Sempre marcada pela incontinência verbal, Dona Hermínia dispara para tudo quanto é lado. Para uma das irmãs, atira, sem dó: “Não tem como zerar ódio acumulado”. Mas o contexto da briga familiar, tão comum e com a qual tantos irmãos irão identificar-se, só tende a provocar risos. Um dos tantos lados que acaba virando alvo de Dona Hermínia é a política: “Chega lá [nos Estados Unidos] compra uma saia a trinta dólares, dá uma merda na política aqui e a saia sai pra mais de setecentos reais”. Em determinado momento, a personagem solta uma frase que pode passar despercebida, mas que tem sua importância e muita relação com a característica mais elementar dela própria: “As pessoas transformam o mundo reivindicando, gritando”.

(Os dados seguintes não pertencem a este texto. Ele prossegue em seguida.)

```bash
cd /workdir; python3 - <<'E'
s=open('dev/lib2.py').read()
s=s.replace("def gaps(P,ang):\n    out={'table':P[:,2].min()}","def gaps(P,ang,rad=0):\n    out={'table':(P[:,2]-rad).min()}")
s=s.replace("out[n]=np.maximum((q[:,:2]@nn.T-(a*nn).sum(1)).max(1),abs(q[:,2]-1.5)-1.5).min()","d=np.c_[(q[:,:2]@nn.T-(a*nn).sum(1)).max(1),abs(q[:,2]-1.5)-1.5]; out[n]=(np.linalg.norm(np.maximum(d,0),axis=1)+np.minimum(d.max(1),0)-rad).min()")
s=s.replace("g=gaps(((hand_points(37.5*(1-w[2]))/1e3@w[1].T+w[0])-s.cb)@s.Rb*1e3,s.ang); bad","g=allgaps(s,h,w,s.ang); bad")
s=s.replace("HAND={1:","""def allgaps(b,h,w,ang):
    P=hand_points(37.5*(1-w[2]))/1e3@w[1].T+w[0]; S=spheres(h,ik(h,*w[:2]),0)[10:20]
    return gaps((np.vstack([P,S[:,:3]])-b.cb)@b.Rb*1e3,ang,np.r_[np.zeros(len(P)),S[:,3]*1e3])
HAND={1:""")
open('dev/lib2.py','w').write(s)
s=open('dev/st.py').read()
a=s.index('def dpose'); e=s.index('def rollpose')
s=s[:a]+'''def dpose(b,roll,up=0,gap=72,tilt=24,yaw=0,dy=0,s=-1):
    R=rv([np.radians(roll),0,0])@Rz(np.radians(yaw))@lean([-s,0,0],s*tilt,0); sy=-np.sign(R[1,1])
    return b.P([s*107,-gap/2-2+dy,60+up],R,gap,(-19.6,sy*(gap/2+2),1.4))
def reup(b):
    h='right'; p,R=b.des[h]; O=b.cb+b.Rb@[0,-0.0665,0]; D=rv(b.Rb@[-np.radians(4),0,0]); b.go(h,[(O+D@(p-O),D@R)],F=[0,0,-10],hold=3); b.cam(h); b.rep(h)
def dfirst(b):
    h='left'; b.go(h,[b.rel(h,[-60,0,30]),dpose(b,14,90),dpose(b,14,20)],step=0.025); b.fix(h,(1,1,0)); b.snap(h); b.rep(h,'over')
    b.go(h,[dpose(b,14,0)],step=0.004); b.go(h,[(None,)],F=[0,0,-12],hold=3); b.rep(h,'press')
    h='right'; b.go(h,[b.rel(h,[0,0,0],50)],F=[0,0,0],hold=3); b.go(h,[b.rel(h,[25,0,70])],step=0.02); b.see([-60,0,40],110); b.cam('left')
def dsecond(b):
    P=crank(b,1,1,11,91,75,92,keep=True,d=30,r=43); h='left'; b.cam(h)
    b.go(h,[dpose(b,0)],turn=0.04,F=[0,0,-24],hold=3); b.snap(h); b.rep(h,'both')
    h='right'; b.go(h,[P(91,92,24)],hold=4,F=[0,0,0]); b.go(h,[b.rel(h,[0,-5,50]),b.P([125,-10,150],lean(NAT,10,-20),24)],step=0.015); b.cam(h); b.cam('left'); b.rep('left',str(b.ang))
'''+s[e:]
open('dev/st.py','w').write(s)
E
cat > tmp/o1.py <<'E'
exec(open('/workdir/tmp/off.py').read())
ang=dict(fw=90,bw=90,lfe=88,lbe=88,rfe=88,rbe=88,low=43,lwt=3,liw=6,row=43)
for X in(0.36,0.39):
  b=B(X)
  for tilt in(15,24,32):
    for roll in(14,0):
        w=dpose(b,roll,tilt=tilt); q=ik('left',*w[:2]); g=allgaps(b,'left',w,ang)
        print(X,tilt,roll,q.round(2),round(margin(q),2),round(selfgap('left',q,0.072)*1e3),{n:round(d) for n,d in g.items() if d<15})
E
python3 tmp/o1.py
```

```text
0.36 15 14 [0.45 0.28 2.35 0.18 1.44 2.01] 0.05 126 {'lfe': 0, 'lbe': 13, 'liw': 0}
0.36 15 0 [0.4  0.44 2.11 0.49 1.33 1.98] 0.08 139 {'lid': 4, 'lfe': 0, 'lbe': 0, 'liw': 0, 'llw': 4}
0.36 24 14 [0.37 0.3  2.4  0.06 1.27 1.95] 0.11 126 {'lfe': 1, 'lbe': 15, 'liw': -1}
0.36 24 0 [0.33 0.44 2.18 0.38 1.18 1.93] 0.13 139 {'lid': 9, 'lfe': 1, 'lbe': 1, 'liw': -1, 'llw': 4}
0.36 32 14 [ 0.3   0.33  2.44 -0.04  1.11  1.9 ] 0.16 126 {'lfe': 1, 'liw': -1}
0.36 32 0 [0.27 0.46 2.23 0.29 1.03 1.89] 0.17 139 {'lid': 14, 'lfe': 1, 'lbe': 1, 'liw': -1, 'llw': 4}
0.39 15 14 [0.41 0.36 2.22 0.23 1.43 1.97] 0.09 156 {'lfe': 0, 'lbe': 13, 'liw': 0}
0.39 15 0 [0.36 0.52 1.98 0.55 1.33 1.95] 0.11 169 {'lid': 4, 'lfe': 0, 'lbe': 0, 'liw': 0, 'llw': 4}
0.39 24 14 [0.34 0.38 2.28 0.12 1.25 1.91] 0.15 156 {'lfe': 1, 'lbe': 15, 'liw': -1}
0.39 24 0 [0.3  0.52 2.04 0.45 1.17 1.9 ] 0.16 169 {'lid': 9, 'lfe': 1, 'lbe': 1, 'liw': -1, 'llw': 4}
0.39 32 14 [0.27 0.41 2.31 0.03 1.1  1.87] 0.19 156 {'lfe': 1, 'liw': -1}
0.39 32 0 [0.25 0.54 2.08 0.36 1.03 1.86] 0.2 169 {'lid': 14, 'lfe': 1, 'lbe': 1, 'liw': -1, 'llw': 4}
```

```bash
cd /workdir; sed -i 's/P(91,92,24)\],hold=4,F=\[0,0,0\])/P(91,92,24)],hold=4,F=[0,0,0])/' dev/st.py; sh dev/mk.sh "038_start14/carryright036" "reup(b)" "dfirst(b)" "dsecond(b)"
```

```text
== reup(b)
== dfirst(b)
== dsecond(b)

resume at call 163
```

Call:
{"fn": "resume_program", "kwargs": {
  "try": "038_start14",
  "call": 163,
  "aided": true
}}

Junto com o humor sempre presente, as situações elaboradas por Paulo Gustavo para o filme, com direção de Susana Garcia, têm seus momentos de tratar alguns assuntos mais sérios. É o caso do combate ao bullying, quando dá apoio ao filho que quis romper padrões e vestir-se com fantasia da boneca Emília em uma festa infantil que tinha como tema os personagens de Monteiro Lobato. Outro exemplo disso acontece durante o casamento do filho, quando o público recebe um discurso emocionado em favor do respeito à homoafetividade. Na ocasião, os espectadores ficam sabendo que a mãe não se importou ao receber a revelação do filho de que era homossexual, mas que apenas ficou preocupada com “o mundo lá fora”, que não entende a condição do filho.
Por estender a inspiração para a elaboração do filme para sua família inteira além da mãe (pai, irmã, marido e filhos), Paulo Gustavo entregou uma obra que acaba desembocando em uma engraçada, agitada, emocionante e levemente politizada homenagem às famílias. Tenham elas a configuração que tiverem.